Moving up to Industry 4.0

Forrest of the West Midlands Economic Forum says traditional industries face challenging times, but the region could adapt to become a hub for companies using the internet of things to provide specialist services to manufacturers.

“There are a number of manufacturing enterprises that are very close to transforming themselves into Industry 4.0,” says Forrest. “A lot of manufacturing is concentrated outside of Birmingham, with the city acting as a service sector economy. That is where the real growth in Birmingham is going to come from.”

Forrest calls for what Germans refer to as ‘connected industries’ – service sector enterprises that are wholly or partially dependent on the manufacturing sector. These types of services used to sit within manufacturing companies but have been outsourced and now account for between 8% and 10% of the local economy.

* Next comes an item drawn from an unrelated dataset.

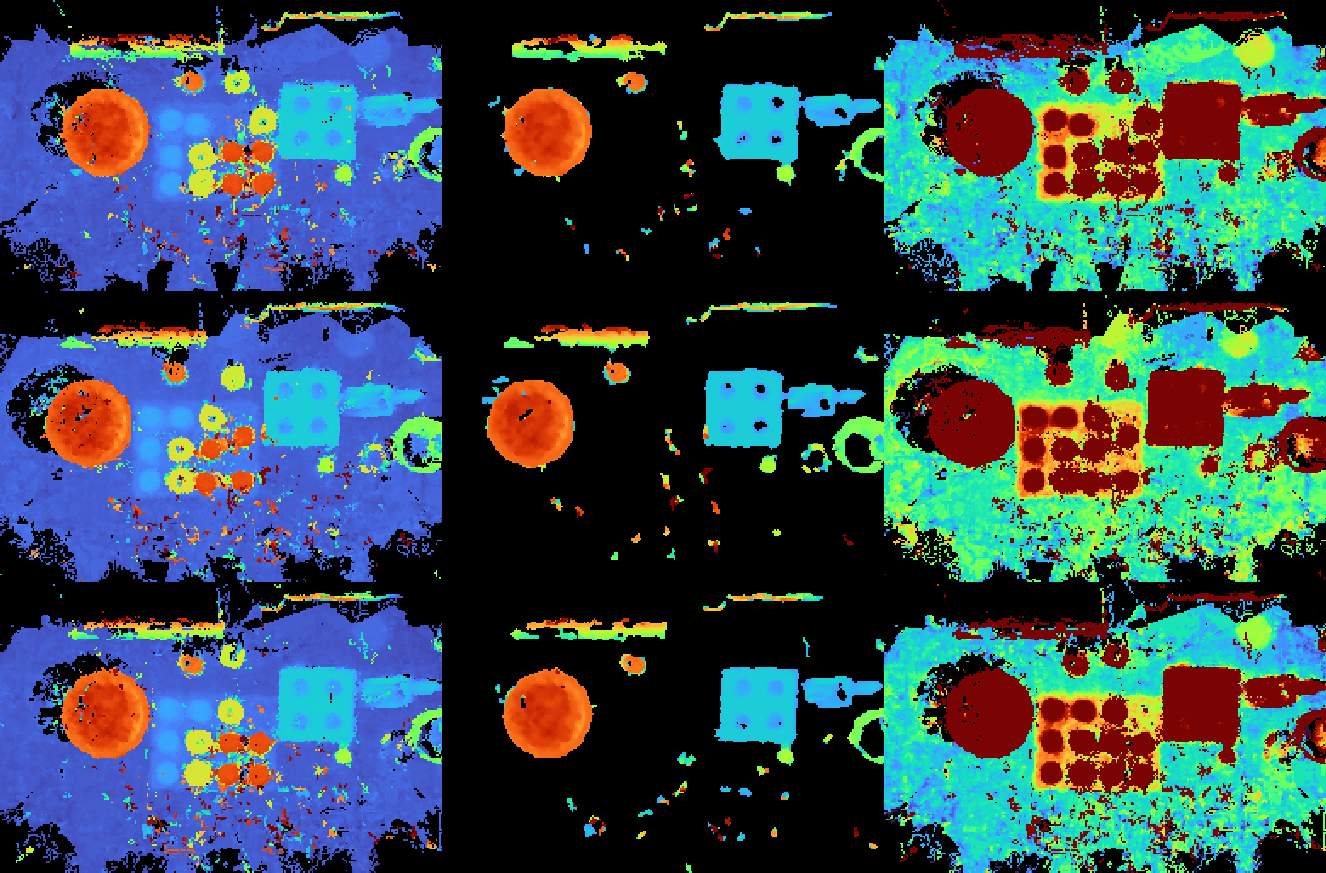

One innovative services provider that sees opportunities in the West Midlands is Spanish company Iomob, which provides solutions for mobility-as-a-service. The goal of such solutions is to create integrated transport networks, where users can travel through a region via different modes of transport, all via a unified digital platform.

The West Midlands is one of the government’s future transport zones, which will see it investigate how to create efficient multimodal transport networks, and the region is also being used as a test site for autonomous vehicles.

Adrian Ulisse, chief business officer and president of Iomob UK, says that with commuter volumes likely to remain depressed in 2021, it should be an ideal time to trial and introduce transport solutions that at a busier time may have “broken the system”.

“[The West Midlands has] got the manufacturing aspect, urban density, and a number of different cities to work with… it is a great sandbox in which to innovate,” he says.

Barcelona-based Iomob is looking to hire and invest in the West Midlands because “there are a number of government-funded projects but also commercial businesses that are looking to innovate and provide services here”, he adds.

Why investment is needed in transport in Birmingham

This high level of focus on transport is hardly surprising given the inefficiencies of Birmingham’s existing network.

Research published in 2019 by the Open Data Institute Leeds studied the bus and tram services in Birmingham and the West Midlands. It found that although the city had a population (as defined by the OECD) of 1.9 million, its effective population at rush hour was just 0.9 million due to congestion.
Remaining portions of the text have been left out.